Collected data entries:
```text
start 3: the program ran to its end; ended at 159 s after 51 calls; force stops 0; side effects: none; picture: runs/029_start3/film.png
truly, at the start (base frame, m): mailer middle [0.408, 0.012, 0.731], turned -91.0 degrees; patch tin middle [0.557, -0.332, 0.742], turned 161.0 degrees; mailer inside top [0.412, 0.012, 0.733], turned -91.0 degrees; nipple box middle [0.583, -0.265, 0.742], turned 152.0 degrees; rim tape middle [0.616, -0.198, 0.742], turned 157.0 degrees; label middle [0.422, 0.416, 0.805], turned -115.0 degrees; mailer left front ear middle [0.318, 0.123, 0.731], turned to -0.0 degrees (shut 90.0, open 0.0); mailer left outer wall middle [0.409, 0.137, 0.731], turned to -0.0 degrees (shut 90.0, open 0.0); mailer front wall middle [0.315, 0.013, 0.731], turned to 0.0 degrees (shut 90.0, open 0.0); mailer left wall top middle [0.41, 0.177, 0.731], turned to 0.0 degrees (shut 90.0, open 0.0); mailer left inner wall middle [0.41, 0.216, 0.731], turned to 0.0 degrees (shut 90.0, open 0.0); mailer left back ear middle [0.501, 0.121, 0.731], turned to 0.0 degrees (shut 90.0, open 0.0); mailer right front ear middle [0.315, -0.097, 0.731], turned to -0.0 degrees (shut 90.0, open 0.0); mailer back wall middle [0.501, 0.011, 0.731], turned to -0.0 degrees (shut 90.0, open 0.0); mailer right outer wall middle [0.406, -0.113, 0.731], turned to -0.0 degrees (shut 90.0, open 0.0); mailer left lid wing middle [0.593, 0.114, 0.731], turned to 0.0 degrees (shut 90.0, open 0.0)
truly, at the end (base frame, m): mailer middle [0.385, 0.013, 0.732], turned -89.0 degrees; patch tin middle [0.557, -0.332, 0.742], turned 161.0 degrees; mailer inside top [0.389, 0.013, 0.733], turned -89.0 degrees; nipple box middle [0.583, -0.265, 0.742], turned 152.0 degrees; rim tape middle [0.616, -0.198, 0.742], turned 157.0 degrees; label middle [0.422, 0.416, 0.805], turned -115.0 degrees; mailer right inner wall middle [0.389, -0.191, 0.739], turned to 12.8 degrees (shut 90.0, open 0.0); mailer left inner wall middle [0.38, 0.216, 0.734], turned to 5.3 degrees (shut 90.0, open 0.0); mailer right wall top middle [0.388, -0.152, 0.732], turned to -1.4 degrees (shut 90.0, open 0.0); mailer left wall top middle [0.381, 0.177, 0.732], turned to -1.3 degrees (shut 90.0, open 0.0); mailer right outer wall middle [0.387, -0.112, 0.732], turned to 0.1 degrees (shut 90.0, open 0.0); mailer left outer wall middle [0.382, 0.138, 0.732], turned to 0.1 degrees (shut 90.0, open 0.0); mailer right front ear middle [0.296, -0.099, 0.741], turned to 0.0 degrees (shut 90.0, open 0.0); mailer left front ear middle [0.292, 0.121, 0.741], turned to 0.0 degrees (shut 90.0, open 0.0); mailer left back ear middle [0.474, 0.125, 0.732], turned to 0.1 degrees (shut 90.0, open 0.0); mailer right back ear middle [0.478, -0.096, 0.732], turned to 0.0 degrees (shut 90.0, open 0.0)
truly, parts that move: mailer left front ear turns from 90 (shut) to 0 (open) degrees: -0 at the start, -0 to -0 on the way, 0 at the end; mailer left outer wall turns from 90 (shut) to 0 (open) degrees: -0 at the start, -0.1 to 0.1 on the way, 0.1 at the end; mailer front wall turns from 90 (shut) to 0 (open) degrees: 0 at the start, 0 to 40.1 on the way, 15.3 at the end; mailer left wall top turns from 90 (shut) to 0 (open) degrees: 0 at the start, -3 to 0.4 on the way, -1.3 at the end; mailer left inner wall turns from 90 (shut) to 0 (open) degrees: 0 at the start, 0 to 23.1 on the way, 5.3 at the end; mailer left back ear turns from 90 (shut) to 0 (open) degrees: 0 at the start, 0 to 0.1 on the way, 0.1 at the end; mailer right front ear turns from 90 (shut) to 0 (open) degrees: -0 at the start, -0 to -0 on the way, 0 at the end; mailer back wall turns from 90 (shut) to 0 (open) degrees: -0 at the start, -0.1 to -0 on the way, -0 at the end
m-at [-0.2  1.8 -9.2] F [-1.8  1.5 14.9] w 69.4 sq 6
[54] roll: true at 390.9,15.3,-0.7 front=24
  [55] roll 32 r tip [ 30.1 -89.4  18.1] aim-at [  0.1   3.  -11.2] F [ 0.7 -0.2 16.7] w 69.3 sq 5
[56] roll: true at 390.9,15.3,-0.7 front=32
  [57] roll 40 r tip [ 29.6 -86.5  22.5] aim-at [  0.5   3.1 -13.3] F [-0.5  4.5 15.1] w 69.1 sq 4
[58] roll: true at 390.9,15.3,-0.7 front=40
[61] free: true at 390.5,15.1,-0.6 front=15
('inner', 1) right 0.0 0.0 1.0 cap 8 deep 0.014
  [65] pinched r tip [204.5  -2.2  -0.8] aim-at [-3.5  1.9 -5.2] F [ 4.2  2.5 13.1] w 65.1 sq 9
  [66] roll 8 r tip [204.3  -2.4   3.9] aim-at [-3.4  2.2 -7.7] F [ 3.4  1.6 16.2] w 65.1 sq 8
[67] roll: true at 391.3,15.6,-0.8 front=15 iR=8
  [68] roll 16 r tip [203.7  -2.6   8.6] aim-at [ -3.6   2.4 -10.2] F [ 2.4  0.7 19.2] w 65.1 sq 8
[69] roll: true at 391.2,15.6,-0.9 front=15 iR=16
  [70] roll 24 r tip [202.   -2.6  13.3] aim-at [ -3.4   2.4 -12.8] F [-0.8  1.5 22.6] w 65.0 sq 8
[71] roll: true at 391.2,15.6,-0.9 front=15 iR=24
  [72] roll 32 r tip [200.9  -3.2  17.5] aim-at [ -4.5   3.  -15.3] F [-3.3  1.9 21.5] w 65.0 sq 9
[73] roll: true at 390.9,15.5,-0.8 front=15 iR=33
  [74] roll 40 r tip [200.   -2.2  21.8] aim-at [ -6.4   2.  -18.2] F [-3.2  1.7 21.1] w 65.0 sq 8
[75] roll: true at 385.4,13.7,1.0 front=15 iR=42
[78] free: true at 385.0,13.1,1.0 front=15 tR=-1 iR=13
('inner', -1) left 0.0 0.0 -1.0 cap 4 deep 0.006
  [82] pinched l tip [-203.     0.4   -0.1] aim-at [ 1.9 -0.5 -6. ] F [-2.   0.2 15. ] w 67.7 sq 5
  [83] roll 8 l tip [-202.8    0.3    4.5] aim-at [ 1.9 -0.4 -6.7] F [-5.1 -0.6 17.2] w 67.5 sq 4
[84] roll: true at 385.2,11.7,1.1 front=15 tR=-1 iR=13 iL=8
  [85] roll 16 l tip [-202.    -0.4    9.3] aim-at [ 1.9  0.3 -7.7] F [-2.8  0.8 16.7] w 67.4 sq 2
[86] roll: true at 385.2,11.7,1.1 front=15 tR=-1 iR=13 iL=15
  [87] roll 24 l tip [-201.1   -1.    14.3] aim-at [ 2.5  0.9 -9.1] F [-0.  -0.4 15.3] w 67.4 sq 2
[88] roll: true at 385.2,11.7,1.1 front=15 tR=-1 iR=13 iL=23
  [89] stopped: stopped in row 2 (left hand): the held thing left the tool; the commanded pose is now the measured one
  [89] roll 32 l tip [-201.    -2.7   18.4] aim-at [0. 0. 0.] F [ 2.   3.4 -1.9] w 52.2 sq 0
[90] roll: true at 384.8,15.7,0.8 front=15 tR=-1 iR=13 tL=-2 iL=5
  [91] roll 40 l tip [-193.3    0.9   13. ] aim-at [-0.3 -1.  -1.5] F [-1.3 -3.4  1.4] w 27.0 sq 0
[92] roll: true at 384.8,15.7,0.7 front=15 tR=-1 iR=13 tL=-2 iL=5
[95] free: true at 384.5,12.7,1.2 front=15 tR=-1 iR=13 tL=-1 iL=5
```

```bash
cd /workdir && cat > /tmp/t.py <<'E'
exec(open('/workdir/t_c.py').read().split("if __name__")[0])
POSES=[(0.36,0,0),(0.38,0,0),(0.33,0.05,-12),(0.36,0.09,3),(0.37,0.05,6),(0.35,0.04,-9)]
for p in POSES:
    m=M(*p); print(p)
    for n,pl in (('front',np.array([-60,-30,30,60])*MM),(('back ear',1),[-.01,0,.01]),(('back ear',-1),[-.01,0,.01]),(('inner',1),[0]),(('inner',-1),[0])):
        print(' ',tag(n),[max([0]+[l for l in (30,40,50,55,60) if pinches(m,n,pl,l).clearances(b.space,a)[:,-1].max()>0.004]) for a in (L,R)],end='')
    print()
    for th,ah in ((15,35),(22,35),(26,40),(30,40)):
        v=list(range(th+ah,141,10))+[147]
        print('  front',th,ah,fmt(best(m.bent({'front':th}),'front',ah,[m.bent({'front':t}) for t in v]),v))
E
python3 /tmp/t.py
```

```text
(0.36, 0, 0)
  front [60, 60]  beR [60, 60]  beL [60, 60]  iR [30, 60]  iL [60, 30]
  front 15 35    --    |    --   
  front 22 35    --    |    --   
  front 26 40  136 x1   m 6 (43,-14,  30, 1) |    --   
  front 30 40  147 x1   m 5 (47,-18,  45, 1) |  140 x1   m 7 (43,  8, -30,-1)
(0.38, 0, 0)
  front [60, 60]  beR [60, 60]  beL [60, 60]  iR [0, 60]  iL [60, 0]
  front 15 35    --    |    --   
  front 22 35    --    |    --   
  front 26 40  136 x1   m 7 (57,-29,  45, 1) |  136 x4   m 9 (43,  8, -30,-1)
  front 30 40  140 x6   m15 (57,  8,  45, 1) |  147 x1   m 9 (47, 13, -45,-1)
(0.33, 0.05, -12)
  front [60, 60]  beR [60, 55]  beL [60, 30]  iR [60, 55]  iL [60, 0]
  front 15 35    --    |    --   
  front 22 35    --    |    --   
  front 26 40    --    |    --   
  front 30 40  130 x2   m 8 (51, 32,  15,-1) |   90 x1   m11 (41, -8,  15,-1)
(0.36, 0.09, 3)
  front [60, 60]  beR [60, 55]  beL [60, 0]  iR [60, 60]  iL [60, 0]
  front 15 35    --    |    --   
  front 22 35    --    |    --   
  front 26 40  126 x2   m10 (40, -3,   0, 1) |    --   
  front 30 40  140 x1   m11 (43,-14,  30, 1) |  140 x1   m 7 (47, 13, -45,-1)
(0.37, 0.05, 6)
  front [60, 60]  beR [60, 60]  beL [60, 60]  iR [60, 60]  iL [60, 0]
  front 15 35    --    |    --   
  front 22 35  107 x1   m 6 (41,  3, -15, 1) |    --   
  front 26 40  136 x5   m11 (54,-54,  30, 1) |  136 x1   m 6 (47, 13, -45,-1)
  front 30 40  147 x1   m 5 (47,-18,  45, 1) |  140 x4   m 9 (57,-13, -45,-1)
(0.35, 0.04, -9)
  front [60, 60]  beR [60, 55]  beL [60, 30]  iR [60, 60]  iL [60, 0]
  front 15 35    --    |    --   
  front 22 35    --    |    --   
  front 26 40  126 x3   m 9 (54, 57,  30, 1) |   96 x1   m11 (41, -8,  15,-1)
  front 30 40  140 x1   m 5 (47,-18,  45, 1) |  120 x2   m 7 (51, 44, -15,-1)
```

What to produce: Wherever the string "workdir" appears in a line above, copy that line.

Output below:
cd /workdir && cat > /tmp/t.py <<'E'
exec(open('/workdir/t_c.py').read().split("if __name__")[0])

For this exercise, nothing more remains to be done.